# Different values of same physical quantity in time domain and space domain OR Physical explanation of Cauchy Schwarz result

I read this example in a popular math book I was browsing, and the author does not give any physical explanation.

The example: Consider a rock falling freely under gravity. There are no viscous or dissipative effects. We will find the average speed at the end of 5 seconds.
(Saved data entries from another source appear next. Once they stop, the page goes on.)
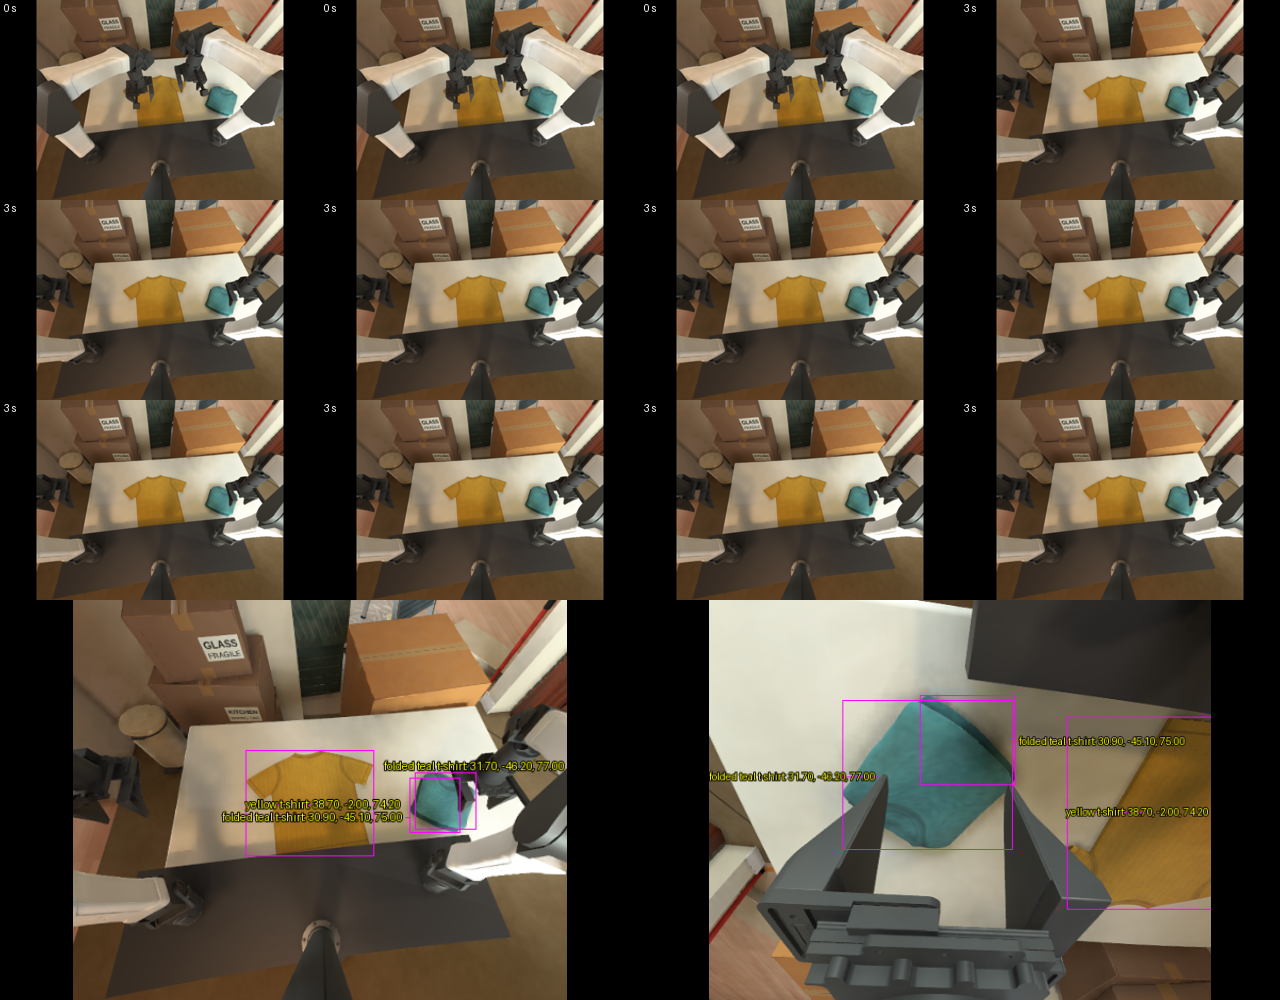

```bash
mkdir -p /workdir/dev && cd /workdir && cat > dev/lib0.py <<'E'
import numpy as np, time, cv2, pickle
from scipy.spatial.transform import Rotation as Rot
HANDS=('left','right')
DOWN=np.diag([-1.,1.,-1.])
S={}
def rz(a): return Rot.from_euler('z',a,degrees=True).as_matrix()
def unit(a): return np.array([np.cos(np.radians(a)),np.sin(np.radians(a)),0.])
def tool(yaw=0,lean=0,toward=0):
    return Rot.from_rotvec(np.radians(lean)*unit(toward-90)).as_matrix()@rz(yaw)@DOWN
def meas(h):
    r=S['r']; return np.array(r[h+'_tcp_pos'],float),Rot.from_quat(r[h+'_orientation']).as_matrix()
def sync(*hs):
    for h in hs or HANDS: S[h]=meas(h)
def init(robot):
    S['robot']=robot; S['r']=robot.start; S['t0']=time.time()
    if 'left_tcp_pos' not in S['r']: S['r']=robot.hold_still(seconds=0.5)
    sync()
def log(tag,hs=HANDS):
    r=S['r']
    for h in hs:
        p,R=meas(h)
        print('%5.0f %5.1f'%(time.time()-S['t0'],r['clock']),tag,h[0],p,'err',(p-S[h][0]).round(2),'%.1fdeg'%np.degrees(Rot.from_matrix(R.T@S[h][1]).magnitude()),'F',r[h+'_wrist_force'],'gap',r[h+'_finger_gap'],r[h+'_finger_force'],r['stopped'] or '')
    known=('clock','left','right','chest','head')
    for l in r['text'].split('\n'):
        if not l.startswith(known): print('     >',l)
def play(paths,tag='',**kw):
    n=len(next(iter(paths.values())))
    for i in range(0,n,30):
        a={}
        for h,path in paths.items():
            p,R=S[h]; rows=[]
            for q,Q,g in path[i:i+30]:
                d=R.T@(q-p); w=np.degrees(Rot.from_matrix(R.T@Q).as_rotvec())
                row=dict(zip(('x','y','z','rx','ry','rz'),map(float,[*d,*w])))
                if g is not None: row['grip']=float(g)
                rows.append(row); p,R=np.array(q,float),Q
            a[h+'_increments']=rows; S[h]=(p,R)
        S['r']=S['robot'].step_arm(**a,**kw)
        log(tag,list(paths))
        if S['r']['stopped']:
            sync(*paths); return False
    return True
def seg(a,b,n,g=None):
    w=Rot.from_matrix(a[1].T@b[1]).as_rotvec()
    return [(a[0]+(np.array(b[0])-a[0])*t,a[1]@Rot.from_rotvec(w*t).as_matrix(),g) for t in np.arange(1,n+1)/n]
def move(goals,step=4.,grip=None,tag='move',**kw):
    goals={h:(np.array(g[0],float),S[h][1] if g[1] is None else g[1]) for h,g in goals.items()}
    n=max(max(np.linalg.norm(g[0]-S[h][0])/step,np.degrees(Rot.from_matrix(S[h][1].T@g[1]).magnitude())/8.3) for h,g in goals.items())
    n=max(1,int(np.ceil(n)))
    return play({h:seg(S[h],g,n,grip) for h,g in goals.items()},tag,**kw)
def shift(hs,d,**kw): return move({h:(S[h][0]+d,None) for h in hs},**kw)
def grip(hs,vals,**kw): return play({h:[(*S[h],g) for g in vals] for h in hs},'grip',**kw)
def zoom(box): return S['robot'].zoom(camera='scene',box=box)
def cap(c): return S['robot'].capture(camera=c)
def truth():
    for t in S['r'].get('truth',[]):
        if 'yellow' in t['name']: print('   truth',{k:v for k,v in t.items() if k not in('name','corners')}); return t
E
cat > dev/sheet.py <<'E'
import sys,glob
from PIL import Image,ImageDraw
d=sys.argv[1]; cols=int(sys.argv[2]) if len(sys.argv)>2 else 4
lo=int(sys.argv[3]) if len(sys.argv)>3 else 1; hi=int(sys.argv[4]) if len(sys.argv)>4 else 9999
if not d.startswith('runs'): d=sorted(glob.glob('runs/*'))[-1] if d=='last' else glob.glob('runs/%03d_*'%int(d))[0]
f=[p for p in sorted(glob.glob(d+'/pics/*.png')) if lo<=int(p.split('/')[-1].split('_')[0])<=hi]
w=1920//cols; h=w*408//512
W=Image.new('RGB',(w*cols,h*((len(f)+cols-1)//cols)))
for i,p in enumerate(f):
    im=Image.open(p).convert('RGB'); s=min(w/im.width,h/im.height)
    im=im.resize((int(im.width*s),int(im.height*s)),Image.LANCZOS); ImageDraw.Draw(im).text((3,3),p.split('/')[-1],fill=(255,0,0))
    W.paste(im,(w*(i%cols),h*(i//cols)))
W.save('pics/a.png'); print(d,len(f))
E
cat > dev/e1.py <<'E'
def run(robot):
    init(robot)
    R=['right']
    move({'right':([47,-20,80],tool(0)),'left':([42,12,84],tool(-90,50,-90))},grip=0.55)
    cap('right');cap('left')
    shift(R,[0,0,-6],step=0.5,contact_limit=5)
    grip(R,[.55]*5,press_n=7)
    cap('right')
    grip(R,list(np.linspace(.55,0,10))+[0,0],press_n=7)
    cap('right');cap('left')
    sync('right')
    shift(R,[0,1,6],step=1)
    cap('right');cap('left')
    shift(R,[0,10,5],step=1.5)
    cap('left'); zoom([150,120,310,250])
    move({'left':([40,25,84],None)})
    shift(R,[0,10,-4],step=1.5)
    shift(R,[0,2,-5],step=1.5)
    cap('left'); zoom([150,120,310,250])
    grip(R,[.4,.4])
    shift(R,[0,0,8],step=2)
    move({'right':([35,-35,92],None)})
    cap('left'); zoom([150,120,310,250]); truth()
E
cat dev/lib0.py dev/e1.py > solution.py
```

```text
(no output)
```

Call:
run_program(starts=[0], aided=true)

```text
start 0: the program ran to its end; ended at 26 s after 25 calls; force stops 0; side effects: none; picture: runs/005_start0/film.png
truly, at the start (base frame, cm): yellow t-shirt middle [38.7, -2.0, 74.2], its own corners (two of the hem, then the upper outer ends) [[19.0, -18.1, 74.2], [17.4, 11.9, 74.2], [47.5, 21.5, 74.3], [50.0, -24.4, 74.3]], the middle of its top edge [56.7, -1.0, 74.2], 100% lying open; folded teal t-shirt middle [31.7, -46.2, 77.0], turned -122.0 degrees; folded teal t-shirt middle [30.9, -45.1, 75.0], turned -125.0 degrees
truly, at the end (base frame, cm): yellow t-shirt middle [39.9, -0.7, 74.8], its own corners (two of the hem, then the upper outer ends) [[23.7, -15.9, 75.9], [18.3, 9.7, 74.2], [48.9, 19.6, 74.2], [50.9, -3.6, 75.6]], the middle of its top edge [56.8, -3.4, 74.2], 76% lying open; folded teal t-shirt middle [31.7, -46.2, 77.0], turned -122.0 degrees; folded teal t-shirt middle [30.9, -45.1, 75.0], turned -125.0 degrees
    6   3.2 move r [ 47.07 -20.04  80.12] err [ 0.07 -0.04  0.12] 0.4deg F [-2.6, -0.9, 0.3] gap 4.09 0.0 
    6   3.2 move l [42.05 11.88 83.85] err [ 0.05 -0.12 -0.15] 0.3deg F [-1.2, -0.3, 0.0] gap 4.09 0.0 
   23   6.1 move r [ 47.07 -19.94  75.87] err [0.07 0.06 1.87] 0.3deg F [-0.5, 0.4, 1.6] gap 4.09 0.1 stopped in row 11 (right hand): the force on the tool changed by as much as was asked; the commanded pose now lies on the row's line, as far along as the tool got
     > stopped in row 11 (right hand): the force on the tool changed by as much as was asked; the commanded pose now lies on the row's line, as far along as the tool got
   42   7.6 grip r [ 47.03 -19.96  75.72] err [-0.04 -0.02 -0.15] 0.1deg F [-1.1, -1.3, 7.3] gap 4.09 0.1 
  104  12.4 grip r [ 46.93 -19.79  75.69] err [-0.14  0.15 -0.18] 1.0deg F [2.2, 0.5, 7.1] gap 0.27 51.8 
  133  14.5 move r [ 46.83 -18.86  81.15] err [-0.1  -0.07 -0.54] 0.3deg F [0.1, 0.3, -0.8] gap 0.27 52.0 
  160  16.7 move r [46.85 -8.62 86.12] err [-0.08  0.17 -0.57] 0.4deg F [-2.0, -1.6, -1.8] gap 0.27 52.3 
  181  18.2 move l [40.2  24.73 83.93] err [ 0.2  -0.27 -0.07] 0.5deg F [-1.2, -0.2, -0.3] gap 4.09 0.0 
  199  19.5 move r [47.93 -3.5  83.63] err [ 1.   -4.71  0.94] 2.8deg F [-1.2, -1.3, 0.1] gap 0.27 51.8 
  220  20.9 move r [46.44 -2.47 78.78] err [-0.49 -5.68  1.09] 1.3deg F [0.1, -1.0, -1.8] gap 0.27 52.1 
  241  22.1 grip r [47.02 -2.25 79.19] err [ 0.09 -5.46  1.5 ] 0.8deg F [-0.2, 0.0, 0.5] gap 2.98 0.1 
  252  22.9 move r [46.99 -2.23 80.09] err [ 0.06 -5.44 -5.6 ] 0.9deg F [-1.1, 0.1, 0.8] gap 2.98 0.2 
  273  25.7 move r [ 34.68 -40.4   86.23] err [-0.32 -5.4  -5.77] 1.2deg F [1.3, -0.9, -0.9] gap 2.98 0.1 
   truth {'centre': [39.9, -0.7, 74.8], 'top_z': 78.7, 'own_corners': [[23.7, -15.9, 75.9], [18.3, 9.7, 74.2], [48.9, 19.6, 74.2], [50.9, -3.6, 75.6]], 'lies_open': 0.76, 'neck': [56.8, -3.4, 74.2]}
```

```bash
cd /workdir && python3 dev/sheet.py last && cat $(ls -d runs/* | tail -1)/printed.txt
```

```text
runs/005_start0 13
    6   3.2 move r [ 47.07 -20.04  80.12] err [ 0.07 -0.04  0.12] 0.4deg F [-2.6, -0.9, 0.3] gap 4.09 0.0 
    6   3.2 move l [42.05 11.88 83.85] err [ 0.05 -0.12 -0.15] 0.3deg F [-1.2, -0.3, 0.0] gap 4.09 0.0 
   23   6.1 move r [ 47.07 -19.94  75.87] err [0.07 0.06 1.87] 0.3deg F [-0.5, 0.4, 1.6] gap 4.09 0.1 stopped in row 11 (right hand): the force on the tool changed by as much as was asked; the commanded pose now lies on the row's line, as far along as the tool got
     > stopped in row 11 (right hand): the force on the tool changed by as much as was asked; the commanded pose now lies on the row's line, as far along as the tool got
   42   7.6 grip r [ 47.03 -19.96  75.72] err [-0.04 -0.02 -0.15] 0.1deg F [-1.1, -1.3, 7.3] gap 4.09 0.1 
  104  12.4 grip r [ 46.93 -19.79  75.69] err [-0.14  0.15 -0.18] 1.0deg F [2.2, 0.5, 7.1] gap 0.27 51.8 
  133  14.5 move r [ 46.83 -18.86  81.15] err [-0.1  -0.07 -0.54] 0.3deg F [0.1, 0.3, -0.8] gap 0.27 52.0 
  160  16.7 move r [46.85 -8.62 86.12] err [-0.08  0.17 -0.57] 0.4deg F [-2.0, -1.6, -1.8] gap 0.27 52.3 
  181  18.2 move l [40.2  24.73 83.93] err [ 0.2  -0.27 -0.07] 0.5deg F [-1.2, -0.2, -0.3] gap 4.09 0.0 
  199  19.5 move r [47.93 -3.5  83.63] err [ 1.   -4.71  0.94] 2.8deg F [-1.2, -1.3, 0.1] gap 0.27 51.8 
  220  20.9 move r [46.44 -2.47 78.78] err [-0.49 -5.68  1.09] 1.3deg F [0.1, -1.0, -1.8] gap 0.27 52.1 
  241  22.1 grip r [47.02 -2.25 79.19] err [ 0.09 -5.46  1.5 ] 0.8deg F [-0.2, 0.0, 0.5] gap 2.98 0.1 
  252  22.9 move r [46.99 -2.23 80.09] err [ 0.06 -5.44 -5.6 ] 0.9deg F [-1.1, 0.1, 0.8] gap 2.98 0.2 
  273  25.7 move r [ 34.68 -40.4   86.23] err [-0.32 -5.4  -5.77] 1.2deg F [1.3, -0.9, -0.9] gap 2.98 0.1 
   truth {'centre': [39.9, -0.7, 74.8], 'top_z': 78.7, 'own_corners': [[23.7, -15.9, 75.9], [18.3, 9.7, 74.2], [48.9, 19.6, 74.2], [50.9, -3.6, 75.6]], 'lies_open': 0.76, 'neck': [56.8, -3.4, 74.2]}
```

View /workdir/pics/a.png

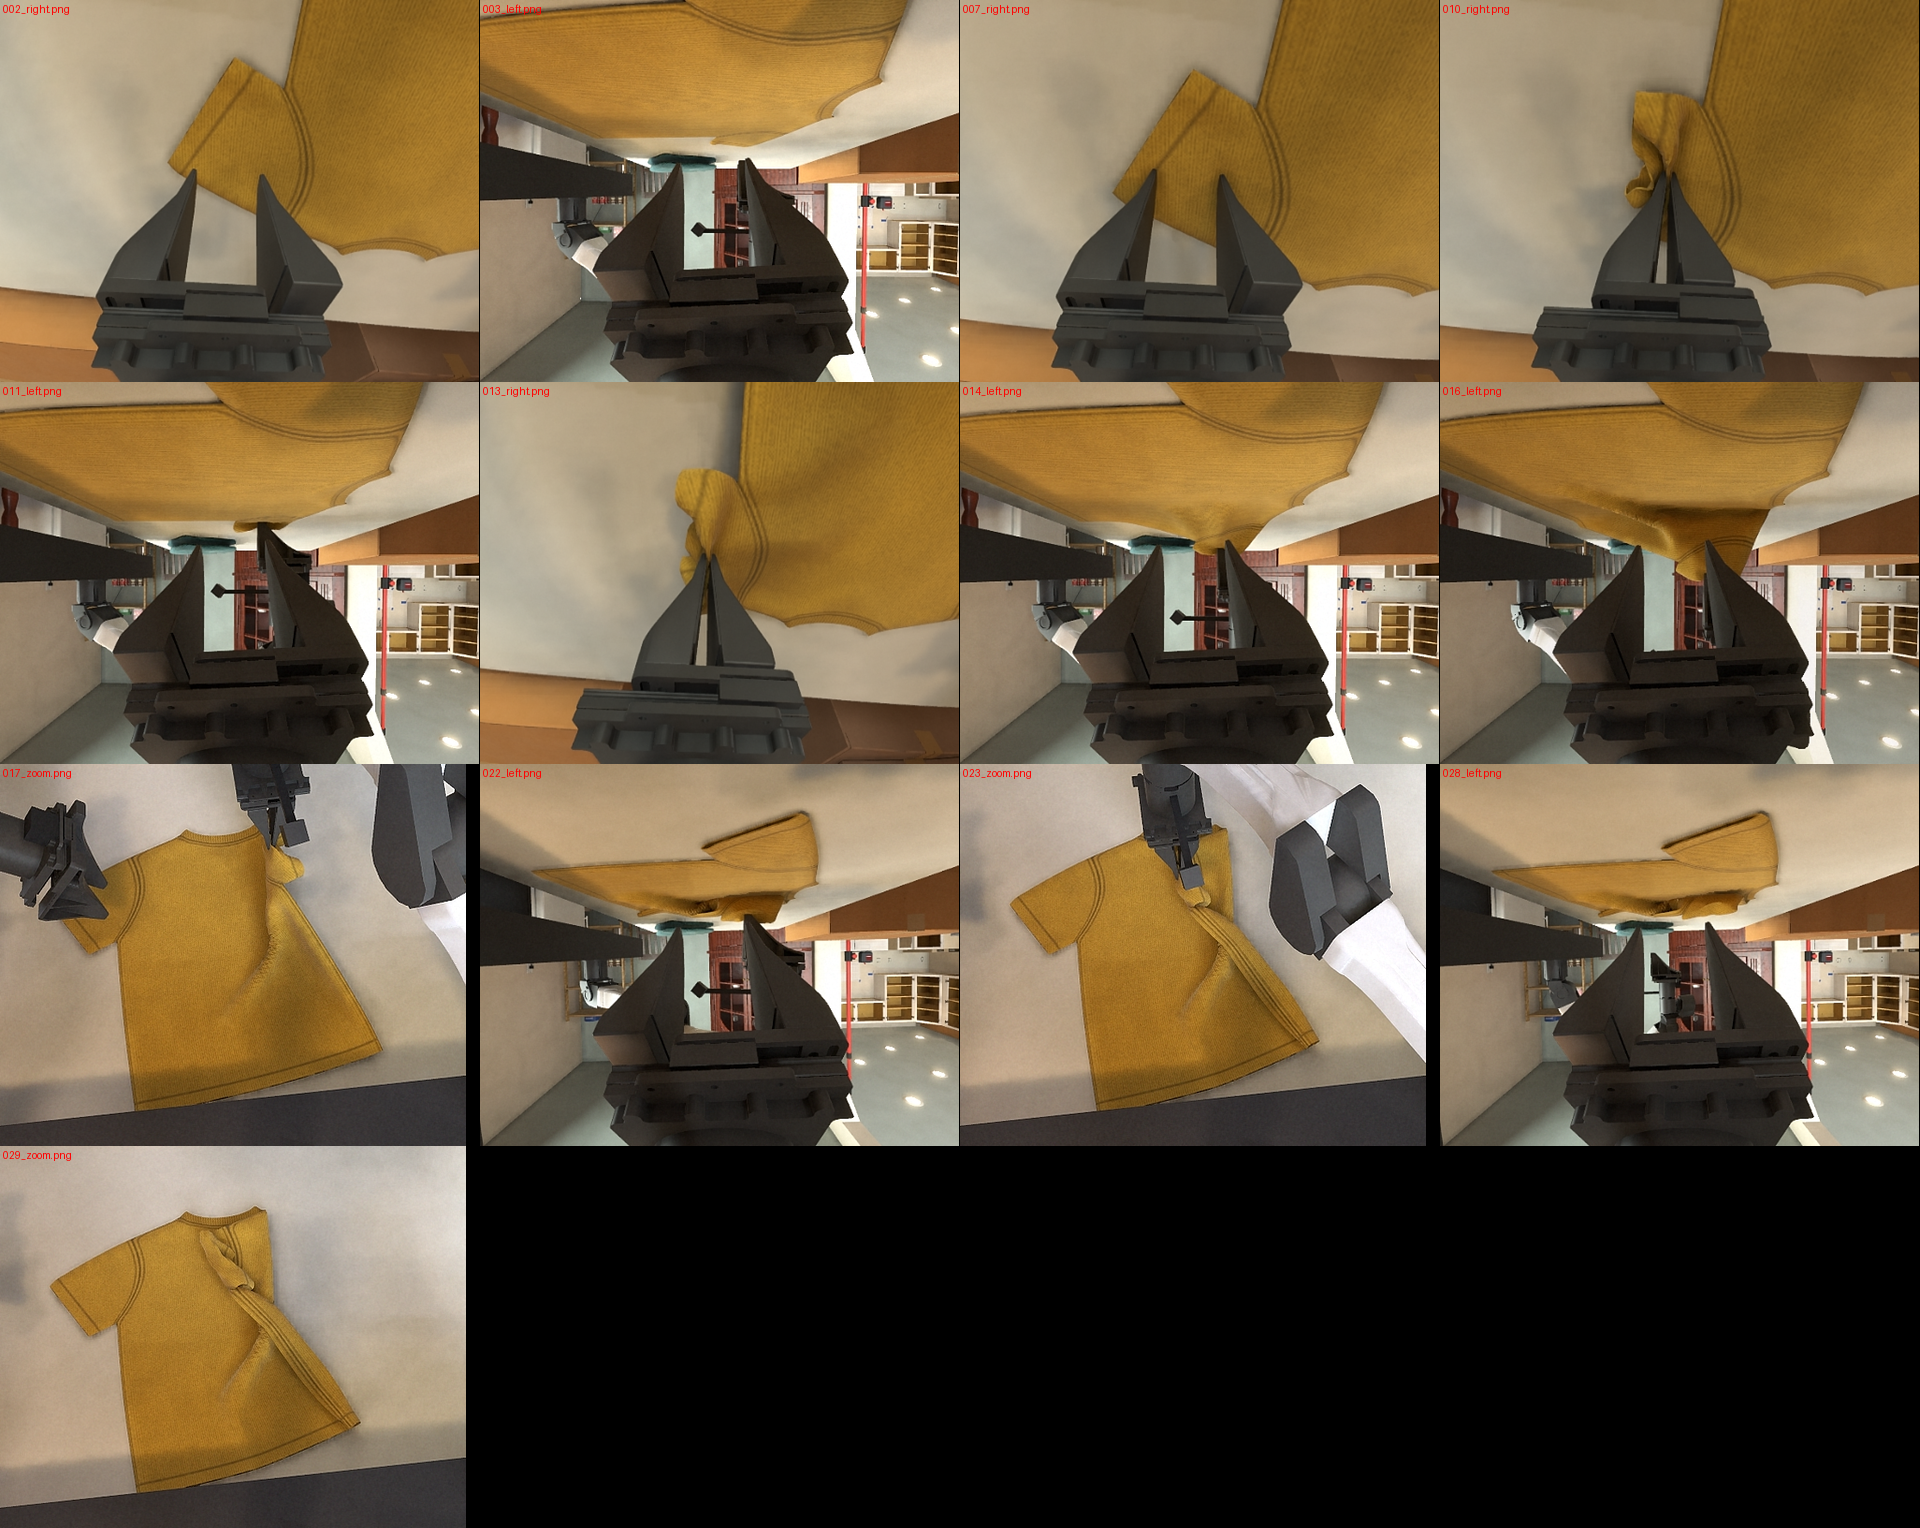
Time-domain. $v = 32 t \mbox{feet/sec}$ Average over $5$ seconds $$\langle v\rangle_\text{time} = \frac{1}{5} \int_0^5 32 t \mathrm{d}t = 80\text{ feet/sec}$$

Space Domain. At $t =5$ sec, $y = 400$ feet. $$\langle v\rangle_\text{space} = \frac{1}{400}\int_0^{400} 8\sqrt{y}\; \mathrm{d}y \approx 107\text{ feet/sec}$$

Sorry about the use of imperial units. But I just dont understand the physics of this. The source uses this only as a demonstration of Cauchy Schwarz inequality. Is there something elementary I am missing out here?

Essentially, he derives $$\frac{1}{T}\int_0^T v(t) \mathrm{d}t \leq \frac{1}{L}\int_0^L v(y)\mathrm{d}y$$

The math is ok to follow, but my physical intuition just cant get it somehow.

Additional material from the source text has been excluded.